金砂子を撒く
私が主催する書道教室「桃李会」で継ぎ紙の体験会を開きたいと思い、料紙や和紙人形の作家でもある母に講師をお願いしたところ、もう歳だからできないと断られてしまいました。代わりに、簡単な継ぎ紙の作り方を教えるから私が生徒さんに教えればいい、とのこと。ならば、教わりましょう。
ということで、まずは継ぎ紙の材料となる金砂子を撒いた料紙を作ってみました。
1.料紙にドーサを引く
「ドーサ」という言葉は知っていましたが「礬水」といういう漢字で書くことは知りませんでした。
ドーサの材料は膠と明礬です。膠は一般的に日本画で使用する三千本膠という細長い膠を使います。明礬は粒状になったものです。
ドーサ液の作り方はウェブで調べるとすぐに見つかるので参考にしてください。ちなみに、我が家のレシピは…
三千本膠1本
明礬小さじ半分くらい
水100cc
三千本膠はポキポキ折って瓶に入れた水に明晩と一緒に投入し、一晩放置すると、ほとんど溶けてしまいます。この状態ではかなり濃いので、用途に応じて適度な濃さに薄めて使います。
金砂子を撒くにはこの原液50ccを8倍に希釈して使います。
2.ドーサを引き金砂を散らす
金砂は本来は金箔を専用の道具「砂子筒」で細かくしてから撒くのですが、食用の金箔が手軽で、少量ずつ購入するにも便利なので、そちらを使用することにしました。
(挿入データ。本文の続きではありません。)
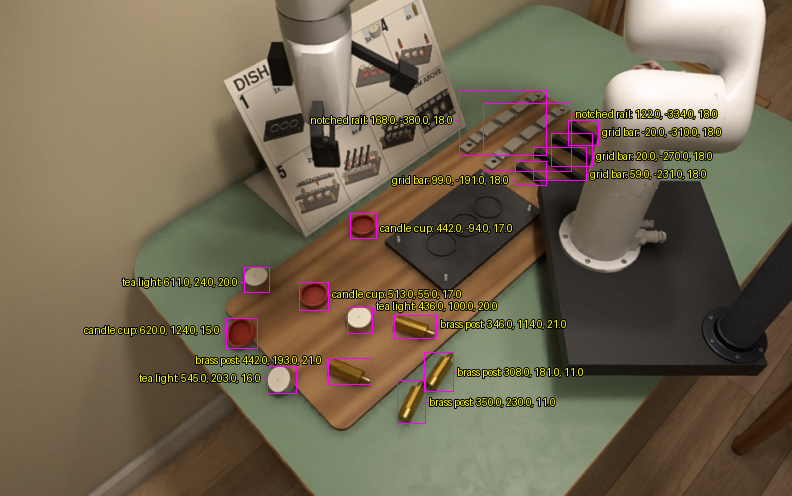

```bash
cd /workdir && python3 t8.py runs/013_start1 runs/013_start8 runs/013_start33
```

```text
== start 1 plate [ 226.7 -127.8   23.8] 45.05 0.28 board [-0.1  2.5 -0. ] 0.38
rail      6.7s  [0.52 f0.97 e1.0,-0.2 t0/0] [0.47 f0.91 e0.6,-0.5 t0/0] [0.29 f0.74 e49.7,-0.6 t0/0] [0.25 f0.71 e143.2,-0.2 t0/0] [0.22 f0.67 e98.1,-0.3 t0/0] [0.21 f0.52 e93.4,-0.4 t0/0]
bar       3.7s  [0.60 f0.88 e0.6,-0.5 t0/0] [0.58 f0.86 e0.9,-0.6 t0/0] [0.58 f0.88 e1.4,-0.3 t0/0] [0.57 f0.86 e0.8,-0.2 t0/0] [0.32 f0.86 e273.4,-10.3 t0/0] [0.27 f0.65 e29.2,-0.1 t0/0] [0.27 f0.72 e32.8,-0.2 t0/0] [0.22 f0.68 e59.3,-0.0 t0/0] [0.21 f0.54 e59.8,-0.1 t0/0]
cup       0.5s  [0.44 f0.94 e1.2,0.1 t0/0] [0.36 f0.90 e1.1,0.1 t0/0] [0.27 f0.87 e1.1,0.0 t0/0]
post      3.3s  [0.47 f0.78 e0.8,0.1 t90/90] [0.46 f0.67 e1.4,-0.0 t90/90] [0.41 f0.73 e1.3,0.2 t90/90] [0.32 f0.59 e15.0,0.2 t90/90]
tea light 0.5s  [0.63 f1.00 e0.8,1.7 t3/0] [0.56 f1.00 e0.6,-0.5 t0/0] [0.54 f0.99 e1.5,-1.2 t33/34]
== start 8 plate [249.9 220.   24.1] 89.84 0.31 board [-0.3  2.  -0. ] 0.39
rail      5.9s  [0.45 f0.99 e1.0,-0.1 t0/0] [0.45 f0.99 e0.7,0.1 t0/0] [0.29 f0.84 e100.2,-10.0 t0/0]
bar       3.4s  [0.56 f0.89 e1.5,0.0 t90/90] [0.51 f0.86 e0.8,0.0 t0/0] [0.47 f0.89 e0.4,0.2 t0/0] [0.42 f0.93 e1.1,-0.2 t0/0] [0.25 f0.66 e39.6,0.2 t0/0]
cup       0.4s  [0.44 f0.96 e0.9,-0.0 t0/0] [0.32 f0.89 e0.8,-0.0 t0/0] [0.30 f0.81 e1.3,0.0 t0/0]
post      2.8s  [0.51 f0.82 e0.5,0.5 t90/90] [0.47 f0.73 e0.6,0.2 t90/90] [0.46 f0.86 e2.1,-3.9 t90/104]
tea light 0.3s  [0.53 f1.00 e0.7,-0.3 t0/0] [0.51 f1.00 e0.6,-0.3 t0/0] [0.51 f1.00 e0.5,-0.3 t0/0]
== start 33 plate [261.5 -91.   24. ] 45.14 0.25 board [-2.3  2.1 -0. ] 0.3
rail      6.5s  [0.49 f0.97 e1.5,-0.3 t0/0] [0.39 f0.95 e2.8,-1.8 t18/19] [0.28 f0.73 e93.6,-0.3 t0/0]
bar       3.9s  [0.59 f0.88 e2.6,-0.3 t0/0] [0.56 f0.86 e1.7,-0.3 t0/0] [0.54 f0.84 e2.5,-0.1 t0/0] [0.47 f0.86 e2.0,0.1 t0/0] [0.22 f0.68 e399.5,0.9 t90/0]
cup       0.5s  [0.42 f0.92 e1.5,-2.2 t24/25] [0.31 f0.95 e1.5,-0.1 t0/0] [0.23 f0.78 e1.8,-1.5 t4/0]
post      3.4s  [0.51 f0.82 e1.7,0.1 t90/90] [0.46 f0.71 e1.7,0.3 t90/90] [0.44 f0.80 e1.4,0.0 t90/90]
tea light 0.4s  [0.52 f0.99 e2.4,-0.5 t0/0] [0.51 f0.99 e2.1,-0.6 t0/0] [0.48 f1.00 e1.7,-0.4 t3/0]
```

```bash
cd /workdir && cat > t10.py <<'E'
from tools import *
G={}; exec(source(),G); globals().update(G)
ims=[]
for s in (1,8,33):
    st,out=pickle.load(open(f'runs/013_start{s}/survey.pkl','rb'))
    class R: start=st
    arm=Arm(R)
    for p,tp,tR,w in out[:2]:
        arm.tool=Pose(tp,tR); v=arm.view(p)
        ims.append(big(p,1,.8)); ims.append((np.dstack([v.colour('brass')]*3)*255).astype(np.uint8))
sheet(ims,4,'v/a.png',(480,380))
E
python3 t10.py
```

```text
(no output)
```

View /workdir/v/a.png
先ほどの希釈したドーサ液を塗りばけで料紙に塗っていきます。ムラにならないように、できるだけ均一に。そして、塗りすぎないようにうっすらと塗ります。
食用の金箔は、すでに細かくなった状態で紙筒に入っていてすぐに撒ける状態でした。ドーサを引いた料紙にパラパラと撒いてゆきます。紙の端のほうにも金箔が付いているようにしないと、紙が無駄になってしまいます。料紙は高価なので、できるだけ無駄が出ないようにしたいですね。
3.毛布の上で乾かして、金箔を押さえる
まんべんなく金箔を巻いたら、ウールの毛布の上でしばらく乾かします。半乾きくらいになったら、和紙を表面に載せて両手で押さえてゆきます。浮いている金箔もしっかり料紙に定着させるためです。
この時、ドーサがまだツヤツヤ濡れている状態だとせっかく蒔いた金箔が押さえる和紙の方にくっついてしまいます。金箔も高価なのでもったいない!逆に乾きすぎてしまうと、料紙につかない金箔ができてしまい、乾燥すると剥がれてしまいます。もったいない!濡れた感じがなくなって半乾きを見極めるのがポイントです。
押さえたら、完全に乾くまで放置します。料紙が乾いた後、紙のヨレやシワが気になるようでしたら、水張りをしてピンと伸ばしておきましょう。
今回、書道用品店で売っている色のついた料紙も使いましたが、母が草木染めで染めた料紙も使用しました。
手染めの料紙はさらに手間暇かかっているので、その分貴重なものです。金砂子をまいた料紙は、場合によっては1枚で数千円もするものもありますが、手間を考えると頷けます。